W poniedziałek (4 października) przed Jednostką Ratowniczo-Gaśniczą nr 5 w Gdańsku Oliwie rozegrała się dramatycznie wyglądająca scena. Do strażaków wołając o pomoc, podbiegła roztrzęsiona kobieta z krztuszącym się niemowlęciem.
"Na szczęście dzięki trafnej decyzji rodziców dziecka, którzy szukając pomocy natychmiast udali się na teren pobliskiej JRG 5 oraz właściwej reakcji strażaków, historia zakończyła się dobrze"
- szczęśliwie podsumowują strażacy.
Mł. ogn. Mariusz Marciniak wykorzystał umiejętności kwalifikowanej pierwszej pomocy.

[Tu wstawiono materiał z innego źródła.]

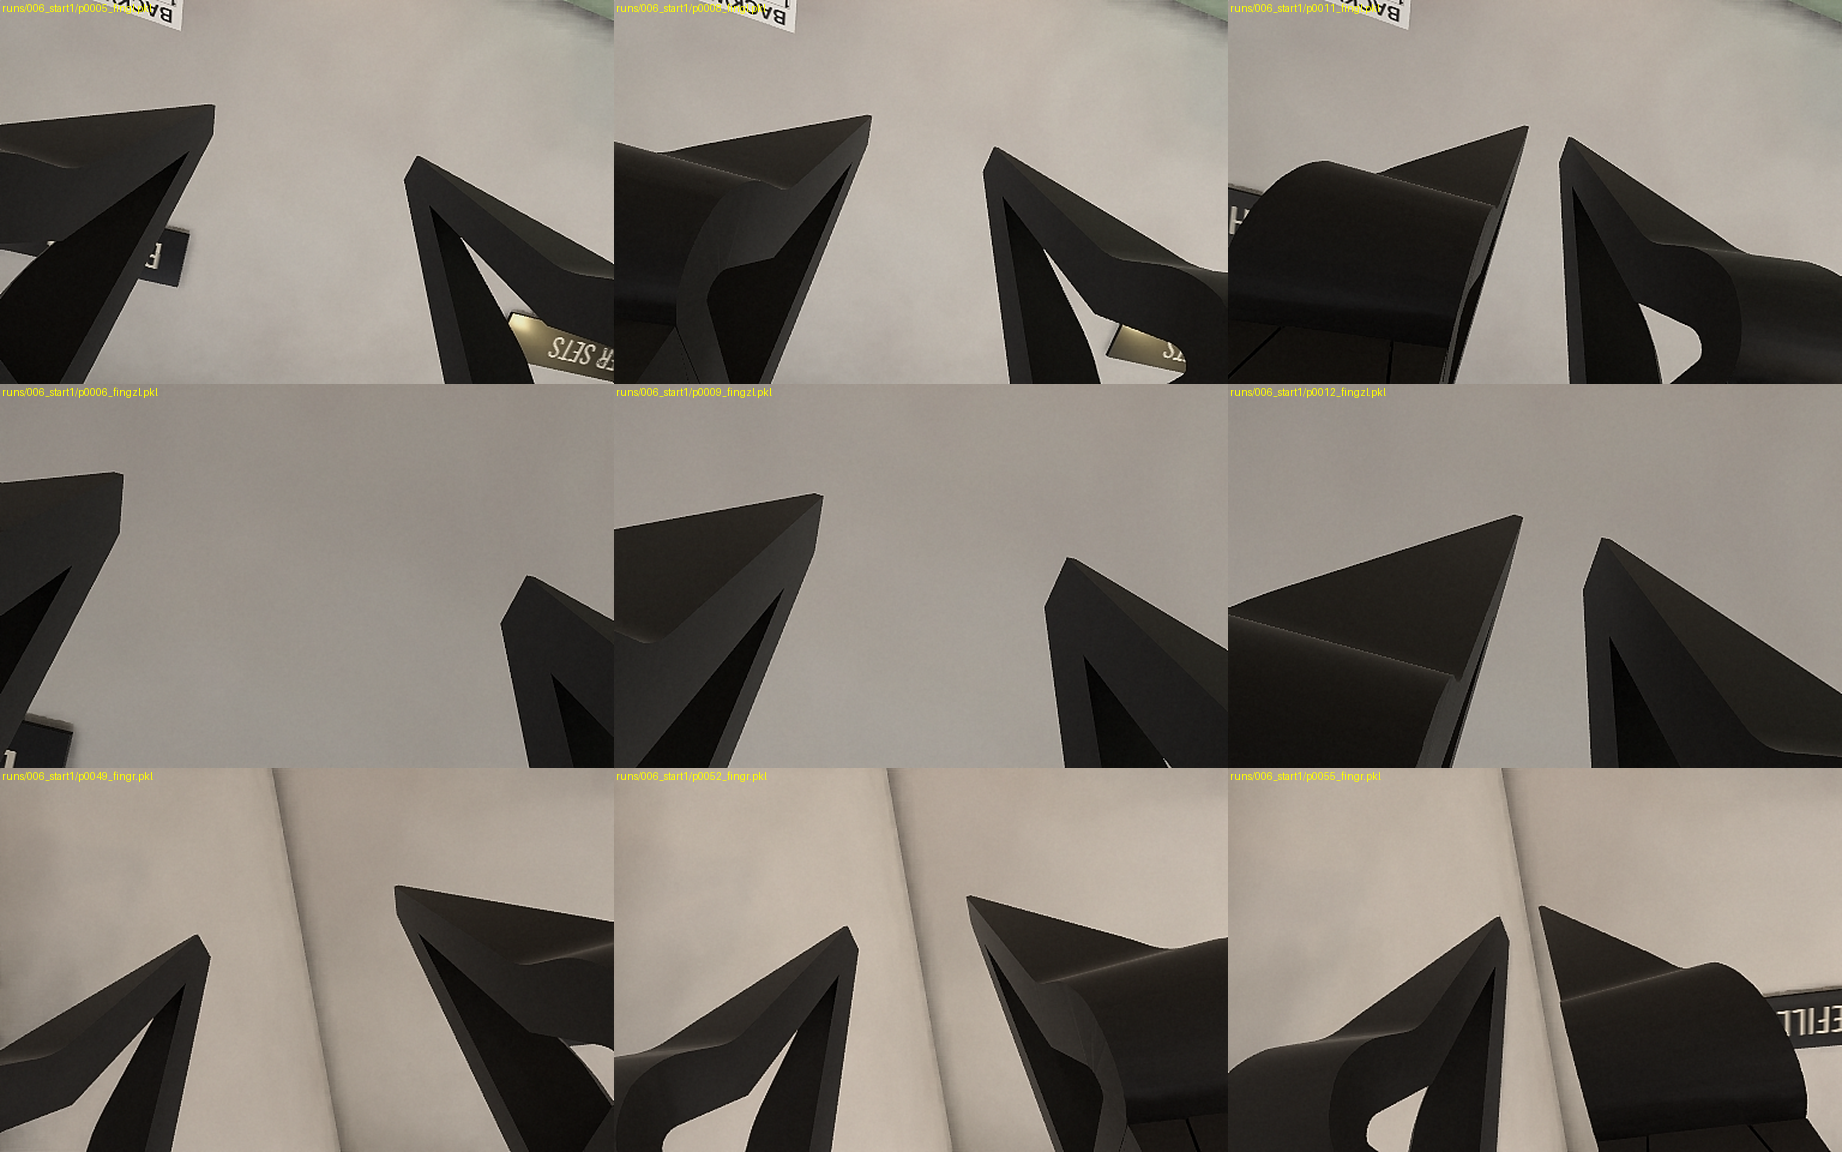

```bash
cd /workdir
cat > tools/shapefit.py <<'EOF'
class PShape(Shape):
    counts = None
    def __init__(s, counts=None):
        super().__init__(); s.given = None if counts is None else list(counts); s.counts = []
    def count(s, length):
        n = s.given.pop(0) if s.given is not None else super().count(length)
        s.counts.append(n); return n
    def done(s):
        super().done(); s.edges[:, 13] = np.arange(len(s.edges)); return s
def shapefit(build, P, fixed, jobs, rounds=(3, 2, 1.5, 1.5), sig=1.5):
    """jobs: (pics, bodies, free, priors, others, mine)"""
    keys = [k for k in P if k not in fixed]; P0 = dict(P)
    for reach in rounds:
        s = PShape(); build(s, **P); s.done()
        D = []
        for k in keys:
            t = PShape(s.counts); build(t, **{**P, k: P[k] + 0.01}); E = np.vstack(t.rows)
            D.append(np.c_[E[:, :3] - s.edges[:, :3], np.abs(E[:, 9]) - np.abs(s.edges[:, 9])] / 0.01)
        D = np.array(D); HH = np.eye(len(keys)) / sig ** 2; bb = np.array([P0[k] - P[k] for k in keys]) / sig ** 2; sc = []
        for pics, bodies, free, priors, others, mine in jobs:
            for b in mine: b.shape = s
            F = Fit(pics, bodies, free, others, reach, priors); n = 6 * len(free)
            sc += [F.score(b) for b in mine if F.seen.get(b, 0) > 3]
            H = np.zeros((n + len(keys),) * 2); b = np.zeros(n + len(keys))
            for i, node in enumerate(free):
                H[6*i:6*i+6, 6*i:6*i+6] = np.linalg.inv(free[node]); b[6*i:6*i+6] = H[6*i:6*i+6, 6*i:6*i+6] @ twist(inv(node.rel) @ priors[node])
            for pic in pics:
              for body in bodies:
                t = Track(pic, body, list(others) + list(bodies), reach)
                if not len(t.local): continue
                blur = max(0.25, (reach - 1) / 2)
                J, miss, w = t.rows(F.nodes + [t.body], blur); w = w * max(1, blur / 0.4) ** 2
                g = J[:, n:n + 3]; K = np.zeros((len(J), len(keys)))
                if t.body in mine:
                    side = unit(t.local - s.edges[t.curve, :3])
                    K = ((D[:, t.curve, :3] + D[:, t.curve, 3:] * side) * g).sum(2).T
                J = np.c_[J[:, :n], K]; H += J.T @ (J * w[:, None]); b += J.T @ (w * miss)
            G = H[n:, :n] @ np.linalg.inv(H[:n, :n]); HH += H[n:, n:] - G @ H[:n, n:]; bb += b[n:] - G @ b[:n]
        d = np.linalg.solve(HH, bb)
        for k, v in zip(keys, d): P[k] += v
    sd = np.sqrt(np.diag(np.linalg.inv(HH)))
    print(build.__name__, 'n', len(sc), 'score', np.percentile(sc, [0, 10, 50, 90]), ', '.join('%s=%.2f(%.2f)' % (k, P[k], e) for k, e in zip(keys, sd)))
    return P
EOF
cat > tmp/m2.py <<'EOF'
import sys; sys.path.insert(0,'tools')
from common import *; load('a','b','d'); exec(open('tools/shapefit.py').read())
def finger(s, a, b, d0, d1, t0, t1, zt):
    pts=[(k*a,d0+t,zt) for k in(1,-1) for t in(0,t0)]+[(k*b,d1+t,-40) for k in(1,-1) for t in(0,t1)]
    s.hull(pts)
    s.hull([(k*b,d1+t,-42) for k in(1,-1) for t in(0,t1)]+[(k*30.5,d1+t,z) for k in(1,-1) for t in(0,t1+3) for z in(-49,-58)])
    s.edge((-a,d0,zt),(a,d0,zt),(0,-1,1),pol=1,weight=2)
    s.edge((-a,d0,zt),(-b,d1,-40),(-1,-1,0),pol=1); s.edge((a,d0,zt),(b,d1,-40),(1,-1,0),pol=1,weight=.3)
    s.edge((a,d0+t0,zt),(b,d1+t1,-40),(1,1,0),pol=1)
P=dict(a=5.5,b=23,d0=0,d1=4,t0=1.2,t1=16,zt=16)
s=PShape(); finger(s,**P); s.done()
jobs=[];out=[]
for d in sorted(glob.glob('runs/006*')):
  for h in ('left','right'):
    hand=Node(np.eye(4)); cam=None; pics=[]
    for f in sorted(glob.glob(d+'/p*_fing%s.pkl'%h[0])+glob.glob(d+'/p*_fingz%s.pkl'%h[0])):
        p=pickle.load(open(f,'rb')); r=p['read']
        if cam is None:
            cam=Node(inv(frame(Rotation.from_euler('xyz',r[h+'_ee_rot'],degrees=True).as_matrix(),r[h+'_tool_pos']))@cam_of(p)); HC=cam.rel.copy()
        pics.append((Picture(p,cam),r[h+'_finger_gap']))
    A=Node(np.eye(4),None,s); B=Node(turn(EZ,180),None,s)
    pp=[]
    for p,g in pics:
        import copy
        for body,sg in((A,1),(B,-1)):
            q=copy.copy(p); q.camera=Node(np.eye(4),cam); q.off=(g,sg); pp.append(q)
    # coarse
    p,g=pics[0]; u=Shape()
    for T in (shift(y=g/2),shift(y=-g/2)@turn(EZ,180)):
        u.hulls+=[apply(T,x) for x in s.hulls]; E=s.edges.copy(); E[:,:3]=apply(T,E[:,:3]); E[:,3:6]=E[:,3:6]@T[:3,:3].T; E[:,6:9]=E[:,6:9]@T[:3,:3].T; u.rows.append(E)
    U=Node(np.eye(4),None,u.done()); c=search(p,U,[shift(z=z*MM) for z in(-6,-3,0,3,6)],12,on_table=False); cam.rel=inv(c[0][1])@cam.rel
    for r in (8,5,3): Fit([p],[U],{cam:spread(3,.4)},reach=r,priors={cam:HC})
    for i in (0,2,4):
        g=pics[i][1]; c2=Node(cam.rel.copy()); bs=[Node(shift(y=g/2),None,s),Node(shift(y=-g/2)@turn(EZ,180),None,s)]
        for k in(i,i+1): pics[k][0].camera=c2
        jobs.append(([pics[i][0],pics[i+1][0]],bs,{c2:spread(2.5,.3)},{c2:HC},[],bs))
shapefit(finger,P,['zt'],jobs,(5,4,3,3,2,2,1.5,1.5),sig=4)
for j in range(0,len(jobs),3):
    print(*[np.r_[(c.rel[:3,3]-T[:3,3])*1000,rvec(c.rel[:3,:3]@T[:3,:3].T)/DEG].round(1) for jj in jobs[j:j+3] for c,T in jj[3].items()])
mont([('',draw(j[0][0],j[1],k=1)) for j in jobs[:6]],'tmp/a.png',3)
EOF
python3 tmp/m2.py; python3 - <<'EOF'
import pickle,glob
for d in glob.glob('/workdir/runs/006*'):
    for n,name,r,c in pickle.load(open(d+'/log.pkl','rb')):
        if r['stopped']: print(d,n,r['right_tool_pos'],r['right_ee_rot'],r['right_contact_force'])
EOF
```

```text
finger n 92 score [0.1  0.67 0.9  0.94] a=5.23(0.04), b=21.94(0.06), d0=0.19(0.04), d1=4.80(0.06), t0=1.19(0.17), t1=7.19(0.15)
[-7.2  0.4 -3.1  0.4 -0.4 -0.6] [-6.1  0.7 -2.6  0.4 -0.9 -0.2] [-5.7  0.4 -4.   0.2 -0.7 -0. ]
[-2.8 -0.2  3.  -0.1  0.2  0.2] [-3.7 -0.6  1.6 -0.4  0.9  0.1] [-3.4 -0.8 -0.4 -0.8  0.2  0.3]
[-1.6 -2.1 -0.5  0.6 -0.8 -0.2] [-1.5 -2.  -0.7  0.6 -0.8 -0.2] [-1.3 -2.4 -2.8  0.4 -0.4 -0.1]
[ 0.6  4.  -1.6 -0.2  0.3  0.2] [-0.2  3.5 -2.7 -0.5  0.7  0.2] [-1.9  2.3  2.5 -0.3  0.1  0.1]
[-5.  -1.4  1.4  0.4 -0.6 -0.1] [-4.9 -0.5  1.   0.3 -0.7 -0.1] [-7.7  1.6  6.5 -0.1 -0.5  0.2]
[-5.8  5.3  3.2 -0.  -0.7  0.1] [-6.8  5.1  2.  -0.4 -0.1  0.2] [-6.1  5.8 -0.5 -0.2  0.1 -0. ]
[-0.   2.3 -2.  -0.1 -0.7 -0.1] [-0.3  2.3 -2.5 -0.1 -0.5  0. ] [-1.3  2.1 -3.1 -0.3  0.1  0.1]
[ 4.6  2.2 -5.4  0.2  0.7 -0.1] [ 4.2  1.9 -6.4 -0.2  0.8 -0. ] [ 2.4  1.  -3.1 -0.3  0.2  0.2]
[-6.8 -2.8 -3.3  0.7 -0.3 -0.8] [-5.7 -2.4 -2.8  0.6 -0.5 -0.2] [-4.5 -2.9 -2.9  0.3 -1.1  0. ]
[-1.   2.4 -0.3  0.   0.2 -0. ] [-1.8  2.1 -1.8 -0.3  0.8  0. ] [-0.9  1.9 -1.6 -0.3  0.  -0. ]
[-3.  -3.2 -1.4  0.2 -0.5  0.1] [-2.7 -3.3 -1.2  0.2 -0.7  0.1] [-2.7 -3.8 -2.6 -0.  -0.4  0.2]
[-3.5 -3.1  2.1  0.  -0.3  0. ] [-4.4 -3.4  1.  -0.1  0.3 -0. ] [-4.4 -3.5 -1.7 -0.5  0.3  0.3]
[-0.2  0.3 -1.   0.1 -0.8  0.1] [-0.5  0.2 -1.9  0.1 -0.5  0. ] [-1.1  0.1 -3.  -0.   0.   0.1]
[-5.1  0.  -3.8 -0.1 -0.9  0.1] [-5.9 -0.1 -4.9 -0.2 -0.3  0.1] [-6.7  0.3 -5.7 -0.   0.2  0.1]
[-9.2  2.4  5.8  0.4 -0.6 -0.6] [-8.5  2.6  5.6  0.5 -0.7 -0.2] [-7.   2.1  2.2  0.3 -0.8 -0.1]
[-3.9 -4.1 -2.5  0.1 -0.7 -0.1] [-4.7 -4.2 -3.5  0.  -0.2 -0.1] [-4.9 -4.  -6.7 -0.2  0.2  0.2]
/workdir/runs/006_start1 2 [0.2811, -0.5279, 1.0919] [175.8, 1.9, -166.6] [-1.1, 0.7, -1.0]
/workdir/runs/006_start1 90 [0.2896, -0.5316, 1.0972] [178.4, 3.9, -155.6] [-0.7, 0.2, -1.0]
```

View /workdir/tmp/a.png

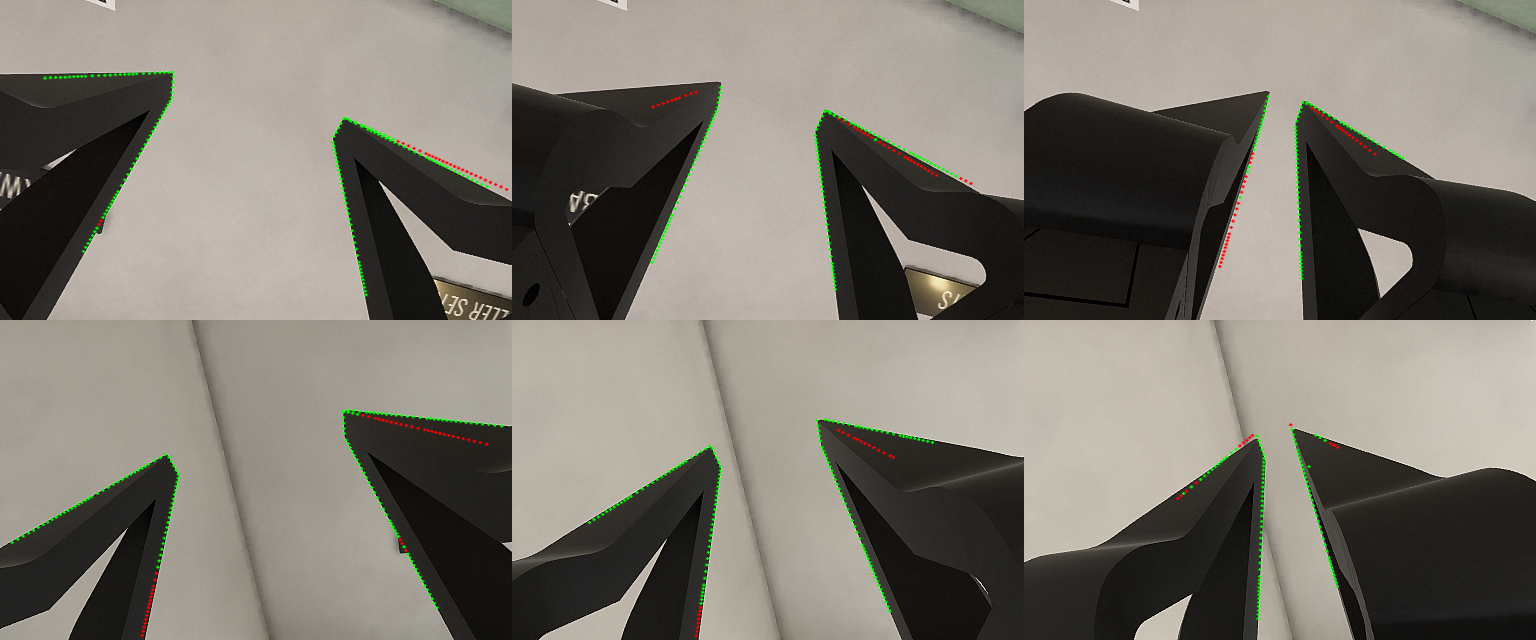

Zakrztuszone niemowlę położył brzuszkiem na swoim przedramieniu, pochylając lekko główką ku dołowi, po czym z wyczuciem, ale stanowczo klepał nasadą dłoni w okolice pomiędzy łopatkami.
Udało się przywrócić maluchowi prawidłowy oddech. Następnie dziecko zostało przekazane ratownikom medycznym ze stacjonującej na terenie jednostki karetki pogotowia, którzy zdecydowali o przetransportowaniu niemowlaka do szpitala.
"Poniedziałkowa historia zakończyła się szczęśliwie. Wpływ na to miała zimna krew strażaków i ich znajomość zasad kwalifikowanej pierwszej pomocy" - podsumowują strażacy.
Mały Staś czuje się dobrze. W czwartek (7 października) odwiedził z rodzicami strażaków.